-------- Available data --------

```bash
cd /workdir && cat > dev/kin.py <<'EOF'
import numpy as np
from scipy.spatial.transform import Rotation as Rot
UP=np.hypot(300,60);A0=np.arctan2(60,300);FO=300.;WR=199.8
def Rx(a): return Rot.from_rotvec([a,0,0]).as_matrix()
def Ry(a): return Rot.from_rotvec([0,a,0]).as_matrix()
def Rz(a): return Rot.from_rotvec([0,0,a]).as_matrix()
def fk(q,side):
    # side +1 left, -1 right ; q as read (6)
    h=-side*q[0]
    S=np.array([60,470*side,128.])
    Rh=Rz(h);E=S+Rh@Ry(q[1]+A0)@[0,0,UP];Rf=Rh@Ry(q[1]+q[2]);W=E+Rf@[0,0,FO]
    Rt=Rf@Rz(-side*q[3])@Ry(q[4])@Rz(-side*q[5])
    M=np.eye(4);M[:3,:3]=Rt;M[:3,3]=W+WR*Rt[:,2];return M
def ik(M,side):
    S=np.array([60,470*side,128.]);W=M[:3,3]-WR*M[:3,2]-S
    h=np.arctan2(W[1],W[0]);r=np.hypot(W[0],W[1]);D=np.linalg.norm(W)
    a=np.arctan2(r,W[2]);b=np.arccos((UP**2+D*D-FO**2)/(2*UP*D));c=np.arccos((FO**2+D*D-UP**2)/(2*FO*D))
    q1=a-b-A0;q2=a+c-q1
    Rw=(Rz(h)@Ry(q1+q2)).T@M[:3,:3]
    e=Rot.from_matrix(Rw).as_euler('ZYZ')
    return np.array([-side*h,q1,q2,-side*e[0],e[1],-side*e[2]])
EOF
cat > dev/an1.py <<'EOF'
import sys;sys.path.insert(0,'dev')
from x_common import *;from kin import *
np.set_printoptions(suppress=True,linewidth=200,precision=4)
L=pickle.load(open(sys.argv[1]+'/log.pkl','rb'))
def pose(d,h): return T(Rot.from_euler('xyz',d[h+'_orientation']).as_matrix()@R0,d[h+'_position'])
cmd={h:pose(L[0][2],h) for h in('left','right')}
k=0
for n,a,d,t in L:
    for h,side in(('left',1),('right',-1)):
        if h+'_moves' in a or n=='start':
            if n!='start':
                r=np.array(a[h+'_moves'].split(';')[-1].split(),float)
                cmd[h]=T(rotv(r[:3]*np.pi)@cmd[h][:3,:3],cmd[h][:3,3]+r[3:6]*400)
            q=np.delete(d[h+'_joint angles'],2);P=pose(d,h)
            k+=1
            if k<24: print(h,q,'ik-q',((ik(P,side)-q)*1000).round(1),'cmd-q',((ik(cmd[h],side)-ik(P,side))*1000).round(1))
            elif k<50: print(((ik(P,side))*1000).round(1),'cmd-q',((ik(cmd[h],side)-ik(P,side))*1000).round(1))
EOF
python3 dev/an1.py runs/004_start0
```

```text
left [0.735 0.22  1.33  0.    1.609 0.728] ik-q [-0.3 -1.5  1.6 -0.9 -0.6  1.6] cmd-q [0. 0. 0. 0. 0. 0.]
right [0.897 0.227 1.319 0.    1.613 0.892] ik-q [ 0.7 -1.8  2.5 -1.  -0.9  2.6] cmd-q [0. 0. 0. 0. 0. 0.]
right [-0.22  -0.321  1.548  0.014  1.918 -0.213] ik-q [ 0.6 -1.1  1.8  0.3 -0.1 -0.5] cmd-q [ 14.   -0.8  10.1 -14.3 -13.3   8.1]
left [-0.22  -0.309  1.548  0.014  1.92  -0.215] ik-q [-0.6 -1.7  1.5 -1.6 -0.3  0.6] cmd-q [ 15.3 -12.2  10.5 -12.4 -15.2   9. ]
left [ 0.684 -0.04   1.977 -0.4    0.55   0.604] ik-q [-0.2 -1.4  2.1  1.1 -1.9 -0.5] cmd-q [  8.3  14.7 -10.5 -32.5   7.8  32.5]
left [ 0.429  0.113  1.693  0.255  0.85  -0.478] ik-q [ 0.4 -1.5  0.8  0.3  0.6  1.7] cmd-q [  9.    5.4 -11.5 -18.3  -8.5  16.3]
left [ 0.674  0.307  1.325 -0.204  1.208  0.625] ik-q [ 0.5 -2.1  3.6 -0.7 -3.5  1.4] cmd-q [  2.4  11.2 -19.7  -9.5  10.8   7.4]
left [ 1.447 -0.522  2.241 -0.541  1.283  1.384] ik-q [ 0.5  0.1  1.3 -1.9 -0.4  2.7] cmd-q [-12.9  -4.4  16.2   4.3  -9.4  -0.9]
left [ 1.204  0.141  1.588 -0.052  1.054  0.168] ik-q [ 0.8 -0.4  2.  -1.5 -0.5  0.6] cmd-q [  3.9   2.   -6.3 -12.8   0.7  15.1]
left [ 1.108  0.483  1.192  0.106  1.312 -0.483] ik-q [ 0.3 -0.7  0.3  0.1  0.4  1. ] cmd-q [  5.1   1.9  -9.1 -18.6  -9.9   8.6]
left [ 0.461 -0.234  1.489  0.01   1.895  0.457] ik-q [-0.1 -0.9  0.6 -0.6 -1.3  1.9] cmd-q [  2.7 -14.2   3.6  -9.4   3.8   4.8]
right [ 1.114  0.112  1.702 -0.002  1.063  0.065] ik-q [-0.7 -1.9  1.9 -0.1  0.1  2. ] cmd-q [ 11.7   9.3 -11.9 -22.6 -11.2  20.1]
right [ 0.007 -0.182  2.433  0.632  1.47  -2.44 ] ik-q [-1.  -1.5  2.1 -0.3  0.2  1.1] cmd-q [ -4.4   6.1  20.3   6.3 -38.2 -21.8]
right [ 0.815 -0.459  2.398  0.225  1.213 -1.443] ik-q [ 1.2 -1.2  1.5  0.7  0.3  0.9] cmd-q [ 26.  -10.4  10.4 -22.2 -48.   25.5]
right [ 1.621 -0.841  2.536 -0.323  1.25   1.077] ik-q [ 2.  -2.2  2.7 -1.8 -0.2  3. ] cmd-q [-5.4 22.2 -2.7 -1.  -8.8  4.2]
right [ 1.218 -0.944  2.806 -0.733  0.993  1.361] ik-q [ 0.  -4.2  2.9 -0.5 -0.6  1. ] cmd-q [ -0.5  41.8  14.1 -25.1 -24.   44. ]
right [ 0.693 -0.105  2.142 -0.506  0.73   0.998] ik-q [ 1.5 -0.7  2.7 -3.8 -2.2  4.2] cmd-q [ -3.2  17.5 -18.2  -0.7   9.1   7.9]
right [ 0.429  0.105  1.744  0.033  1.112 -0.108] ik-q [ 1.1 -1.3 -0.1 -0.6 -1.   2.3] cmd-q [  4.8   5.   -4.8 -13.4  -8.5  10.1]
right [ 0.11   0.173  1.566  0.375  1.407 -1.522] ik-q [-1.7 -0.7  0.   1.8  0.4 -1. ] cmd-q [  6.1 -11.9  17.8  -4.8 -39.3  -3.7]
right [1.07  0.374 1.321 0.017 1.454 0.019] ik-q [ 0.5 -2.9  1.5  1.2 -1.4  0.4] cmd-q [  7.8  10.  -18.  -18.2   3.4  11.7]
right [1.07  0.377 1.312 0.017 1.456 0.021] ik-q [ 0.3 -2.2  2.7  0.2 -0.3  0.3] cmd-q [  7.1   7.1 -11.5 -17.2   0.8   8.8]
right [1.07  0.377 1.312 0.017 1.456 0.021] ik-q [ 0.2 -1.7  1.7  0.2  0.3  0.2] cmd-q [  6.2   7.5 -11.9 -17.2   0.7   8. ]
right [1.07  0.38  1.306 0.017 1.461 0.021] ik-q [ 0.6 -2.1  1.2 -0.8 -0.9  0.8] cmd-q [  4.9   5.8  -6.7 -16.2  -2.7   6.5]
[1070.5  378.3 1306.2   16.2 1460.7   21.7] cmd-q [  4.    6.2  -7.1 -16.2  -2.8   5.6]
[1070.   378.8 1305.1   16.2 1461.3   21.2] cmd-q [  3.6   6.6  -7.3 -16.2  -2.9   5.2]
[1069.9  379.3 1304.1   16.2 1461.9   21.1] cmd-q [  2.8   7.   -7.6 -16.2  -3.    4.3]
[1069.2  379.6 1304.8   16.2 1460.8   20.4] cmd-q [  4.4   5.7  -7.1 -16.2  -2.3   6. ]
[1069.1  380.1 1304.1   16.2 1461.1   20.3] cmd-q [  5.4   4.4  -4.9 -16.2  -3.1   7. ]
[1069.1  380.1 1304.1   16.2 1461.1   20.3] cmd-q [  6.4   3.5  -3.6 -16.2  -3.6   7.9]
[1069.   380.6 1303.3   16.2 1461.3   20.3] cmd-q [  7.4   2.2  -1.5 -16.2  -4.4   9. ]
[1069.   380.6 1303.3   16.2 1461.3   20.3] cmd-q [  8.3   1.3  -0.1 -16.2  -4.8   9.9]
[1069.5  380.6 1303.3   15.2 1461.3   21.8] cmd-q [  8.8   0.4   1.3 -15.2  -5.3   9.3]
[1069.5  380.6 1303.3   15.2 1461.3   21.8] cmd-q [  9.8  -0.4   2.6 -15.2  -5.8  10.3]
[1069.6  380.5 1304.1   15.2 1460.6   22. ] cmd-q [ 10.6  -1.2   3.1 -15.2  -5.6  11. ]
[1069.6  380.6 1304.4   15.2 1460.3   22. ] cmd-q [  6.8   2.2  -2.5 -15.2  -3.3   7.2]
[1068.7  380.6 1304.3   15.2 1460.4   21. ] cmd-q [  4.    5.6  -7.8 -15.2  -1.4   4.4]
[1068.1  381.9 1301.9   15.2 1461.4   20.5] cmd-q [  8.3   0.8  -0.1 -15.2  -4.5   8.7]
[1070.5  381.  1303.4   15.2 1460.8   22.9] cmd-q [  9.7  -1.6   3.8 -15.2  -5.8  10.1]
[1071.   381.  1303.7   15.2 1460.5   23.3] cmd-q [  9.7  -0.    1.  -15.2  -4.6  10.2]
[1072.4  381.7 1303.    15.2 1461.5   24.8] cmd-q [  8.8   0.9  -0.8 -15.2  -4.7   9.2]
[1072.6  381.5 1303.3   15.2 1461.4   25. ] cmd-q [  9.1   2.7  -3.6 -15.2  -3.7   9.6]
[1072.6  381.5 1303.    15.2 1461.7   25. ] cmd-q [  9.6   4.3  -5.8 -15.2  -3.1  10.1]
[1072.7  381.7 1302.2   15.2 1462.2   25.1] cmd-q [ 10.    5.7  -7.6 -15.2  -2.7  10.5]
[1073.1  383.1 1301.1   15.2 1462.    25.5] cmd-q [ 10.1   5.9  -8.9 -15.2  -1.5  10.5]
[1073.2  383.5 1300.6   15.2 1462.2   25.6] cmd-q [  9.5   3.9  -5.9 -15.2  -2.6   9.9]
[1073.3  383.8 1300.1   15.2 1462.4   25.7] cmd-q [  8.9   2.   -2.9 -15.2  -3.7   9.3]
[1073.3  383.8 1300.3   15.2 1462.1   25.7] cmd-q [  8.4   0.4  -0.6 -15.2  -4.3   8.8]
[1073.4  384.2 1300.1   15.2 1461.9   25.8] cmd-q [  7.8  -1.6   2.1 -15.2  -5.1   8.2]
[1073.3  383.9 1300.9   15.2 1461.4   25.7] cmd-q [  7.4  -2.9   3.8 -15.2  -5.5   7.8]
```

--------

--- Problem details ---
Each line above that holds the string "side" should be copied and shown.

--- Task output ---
def fk(q,side):
    # side +1 left, -1 right ; q as read (6)
    h=-side*q[0]
    S=np.array([60,470*side,128.])
    Rt=Rf@Rz(-side*q[3])@Ry(q[4])@Rz(-side*q[5])
def ik(M,side):
    S=np.array([60,470*side,128.]);W=M[:3,3]-WR*M[:3,2]-S
    return np.array([-side*h,q1,q2,-side*e[0],e[1],-side*e[2]])
    for h,side in(('left',1),('right',-1)):
            if k<24: print(h,q,'ik-q',((ik(P,side)-q)*1000).round(1),'cmd-q',((ik(cmd[h],side)-ik(P,side))*1000).round(1))
            elif k<50: print(((ik(P,side))*1000).round(1),'cmd-q',((ik(cmd[h],side)-ik(P,side))*1000).round(1))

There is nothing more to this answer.